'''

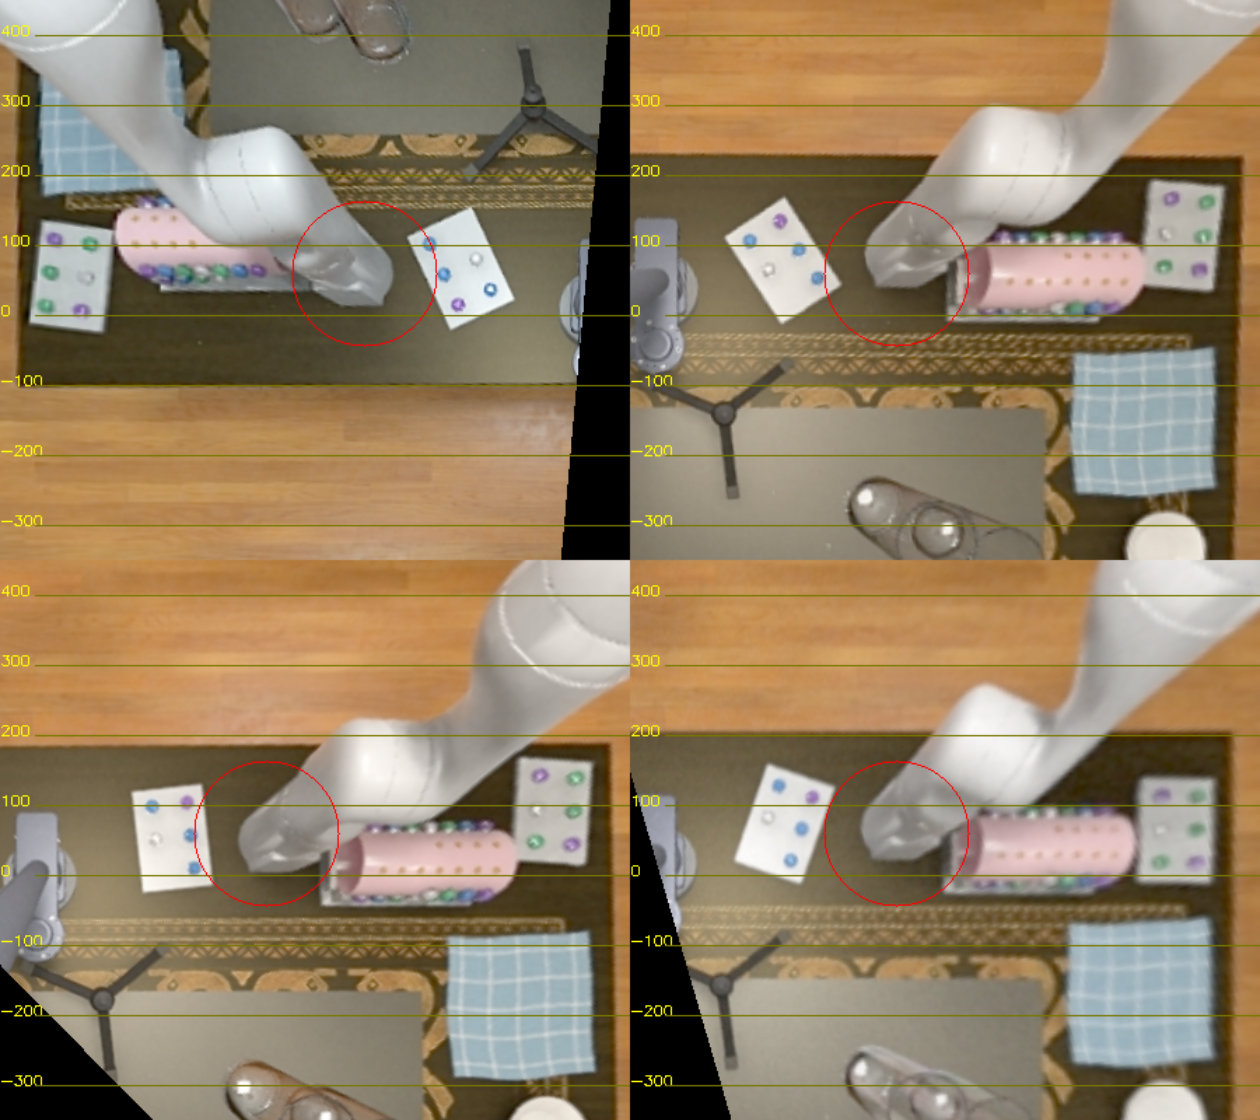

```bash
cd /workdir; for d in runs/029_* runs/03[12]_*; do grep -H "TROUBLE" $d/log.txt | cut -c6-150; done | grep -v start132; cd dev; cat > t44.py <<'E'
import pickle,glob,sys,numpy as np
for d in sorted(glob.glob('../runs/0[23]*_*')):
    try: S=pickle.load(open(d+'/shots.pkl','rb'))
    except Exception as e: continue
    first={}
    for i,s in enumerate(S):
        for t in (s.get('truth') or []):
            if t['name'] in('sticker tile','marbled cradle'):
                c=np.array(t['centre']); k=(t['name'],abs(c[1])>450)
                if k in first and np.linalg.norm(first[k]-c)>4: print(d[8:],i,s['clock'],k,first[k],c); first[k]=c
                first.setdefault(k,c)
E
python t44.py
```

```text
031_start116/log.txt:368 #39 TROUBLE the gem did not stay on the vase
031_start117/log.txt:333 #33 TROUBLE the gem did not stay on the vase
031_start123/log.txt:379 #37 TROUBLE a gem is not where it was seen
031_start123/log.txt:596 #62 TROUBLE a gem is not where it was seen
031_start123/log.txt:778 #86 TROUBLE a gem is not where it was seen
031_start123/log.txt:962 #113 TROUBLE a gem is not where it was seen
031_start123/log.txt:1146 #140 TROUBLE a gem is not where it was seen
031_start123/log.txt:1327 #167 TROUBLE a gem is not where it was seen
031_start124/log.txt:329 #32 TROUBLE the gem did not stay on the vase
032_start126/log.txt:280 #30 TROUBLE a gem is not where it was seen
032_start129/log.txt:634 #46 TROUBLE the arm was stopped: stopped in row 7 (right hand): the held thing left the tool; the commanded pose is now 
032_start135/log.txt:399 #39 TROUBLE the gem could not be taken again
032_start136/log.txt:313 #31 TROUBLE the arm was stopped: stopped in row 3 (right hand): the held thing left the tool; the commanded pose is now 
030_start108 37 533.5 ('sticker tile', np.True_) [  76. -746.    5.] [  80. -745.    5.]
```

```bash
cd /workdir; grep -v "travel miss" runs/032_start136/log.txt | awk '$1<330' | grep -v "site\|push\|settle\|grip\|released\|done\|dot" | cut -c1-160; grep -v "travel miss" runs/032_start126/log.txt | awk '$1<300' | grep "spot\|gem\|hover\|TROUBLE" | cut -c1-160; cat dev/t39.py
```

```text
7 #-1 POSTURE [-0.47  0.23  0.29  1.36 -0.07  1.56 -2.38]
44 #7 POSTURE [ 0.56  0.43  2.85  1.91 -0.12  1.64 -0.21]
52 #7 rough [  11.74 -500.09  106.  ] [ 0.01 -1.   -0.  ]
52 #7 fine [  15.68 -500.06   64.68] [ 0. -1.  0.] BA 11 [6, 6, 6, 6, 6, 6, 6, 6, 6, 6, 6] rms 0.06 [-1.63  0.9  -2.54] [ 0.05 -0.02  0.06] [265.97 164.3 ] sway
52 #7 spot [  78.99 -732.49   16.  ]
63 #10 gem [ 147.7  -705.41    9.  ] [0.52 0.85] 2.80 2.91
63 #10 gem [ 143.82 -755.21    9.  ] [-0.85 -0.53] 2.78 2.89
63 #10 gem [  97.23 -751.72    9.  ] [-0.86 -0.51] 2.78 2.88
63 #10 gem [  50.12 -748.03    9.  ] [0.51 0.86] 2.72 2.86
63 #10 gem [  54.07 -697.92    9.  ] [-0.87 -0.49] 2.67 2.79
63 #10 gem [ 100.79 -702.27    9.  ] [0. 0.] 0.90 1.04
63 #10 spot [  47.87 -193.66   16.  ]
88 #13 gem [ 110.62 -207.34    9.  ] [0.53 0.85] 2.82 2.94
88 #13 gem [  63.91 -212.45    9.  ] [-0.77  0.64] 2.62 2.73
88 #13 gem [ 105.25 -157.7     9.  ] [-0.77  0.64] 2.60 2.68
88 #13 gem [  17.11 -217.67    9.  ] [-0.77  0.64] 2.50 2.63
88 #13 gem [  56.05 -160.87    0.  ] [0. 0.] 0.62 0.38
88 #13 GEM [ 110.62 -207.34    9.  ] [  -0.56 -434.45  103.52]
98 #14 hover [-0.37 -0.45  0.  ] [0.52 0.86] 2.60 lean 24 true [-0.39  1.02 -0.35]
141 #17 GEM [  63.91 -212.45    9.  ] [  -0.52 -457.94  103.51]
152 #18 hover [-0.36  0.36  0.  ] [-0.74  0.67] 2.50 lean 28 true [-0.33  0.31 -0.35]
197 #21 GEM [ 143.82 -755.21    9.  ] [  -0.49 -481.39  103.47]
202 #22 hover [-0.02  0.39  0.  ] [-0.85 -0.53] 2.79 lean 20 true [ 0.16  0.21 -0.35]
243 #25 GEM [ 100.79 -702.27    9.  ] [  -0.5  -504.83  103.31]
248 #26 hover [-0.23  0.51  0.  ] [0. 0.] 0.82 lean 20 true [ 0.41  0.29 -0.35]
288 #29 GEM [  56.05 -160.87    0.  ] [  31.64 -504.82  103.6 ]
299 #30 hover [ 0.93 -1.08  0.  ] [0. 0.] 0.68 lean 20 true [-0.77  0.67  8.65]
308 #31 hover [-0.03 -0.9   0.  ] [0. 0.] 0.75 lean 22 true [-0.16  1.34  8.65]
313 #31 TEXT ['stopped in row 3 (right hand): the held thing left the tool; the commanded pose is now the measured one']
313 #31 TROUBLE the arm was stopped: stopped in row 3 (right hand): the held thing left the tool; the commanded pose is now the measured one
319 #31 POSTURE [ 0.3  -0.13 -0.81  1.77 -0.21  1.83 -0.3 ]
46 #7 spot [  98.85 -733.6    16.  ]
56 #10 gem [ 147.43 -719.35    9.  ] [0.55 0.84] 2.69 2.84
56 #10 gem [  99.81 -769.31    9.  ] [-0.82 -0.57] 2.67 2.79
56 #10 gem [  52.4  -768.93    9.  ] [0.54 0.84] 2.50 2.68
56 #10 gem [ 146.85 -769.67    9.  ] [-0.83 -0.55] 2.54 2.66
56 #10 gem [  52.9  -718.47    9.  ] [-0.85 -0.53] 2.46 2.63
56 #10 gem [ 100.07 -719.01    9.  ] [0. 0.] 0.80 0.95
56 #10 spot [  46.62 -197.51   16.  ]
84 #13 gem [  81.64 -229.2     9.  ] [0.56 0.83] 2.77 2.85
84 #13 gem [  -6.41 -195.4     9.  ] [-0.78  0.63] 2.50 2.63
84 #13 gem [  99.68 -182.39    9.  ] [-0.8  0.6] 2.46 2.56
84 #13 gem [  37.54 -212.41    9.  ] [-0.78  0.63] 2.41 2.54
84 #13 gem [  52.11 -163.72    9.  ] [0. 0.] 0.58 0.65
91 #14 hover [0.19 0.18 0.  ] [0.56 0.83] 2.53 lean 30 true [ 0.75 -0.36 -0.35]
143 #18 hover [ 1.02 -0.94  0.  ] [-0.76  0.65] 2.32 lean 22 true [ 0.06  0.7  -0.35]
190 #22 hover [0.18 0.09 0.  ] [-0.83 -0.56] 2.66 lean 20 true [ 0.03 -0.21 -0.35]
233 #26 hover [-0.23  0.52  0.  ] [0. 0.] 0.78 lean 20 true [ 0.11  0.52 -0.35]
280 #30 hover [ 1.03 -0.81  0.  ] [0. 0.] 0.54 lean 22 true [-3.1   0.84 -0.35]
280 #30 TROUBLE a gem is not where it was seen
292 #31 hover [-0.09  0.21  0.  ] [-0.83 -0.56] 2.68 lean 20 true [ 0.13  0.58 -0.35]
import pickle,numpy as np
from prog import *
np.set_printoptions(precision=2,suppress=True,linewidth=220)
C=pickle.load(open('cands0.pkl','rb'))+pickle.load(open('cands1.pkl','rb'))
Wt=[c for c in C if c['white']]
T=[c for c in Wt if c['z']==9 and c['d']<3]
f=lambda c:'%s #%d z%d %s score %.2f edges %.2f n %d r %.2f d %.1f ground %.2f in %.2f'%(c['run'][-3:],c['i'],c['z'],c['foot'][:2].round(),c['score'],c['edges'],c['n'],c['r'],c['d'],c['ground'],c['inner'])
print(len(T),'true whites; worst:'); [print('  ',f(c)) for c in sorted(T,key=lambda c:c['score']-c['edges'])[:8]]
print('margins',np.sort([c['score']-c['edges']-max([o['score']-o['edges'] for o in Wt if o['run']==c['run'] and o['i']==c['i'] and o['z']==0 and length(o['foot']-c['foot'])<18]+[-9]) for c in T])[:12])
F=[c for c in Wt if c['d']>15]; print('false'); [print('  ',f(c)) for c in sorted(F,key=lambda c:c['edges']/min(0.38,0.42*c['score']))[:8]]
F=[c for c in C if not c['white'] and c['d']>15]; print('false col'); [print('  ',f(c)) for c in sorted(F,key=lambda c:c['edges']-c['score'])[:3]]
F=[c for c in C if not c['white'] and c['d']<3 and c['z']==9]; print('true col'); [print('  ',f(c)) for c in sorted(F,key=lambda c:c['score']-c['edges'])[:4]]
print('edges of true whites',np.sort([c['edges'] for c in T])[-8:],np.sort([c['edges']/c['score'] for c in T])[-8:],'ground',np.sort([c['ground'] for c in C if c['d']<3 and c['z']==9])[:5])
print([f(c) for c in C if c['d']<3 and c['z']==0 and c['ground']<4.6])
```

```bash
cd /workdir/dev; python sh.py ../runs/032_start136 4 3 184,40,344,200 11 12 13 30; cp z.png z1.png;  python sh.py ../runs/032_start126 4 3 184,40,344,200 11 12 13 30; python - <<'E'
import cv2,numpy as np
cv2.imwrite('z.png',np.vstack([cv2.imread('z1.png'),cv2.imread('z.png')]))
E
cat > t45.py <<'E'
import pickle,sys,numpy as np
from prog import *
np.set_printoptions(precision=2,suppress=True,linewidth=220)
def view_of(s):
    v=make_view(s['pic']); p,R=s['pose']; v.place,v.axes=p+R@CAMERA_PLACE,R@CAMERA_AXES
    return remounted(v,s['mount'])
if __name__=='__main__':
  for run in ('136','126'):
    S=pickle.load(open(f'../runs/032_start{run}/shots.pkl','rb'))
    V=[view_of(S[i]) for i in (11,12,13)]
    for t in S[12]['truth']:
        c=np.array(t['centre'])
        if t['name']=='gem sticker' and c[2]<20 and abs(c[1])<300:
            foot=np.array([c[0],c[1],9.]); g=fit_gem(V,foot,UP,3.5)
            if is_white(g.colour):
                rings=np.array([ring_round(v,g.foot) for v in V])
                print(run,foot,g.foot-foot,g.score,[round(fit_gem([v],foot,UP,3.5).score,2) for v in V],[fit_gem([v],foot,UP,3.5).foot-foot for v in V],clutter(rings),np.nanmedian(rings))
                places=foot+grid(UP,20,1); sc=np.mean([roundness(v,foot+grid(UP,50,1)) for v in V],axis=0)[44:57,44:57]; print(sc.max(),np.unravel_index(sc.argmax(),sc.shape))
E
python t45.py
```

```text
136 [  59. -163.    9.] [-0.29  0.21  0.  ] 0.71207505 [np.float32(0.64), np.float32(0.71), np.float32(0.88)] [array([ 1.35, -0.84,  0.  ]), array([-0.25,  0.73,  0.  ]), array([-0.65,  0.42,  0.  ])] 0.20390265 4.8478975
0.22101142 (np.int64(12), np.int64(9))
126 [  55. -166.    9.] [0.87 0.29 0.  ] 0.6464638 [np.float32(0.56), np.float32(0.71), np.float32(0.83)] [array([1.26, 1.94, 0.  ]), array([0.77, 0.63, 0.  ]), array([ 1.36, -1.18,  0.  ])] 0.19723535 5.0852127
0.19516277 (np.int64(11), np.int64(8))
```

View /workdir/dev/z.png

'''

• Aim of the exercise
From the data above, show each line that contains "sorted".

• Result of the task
for d in sorted(glob.glob('../runs/0[23]*_*')):
print(len(T),'true whites; worst:'); [print('  ',f(c)) for c in sorted(T,key=lambda c:c['score']-c['edges'])[:8]]
F=[c for c in Wt if c['d']>15]; print('false'); [print('  ',f(c)) for c in sorted(F,key=lambda c:c['edges']/min(0.38,0.42*c['score']))[:8]]
F=[c for c in C if not c['white'] and c['d']>15]; print('false col'); [print('  ',f(c)) for c in sorted(F,key=lambda c:c['edges']-c['score'])[:3]]
F=[c for c in C if not c['white'] and c['d']<3 and c['z']==9]; print('true col'); [print('  ',f(c)) for c in sorted(F,key=lambda c:c['score']-c['edges'])[:4]]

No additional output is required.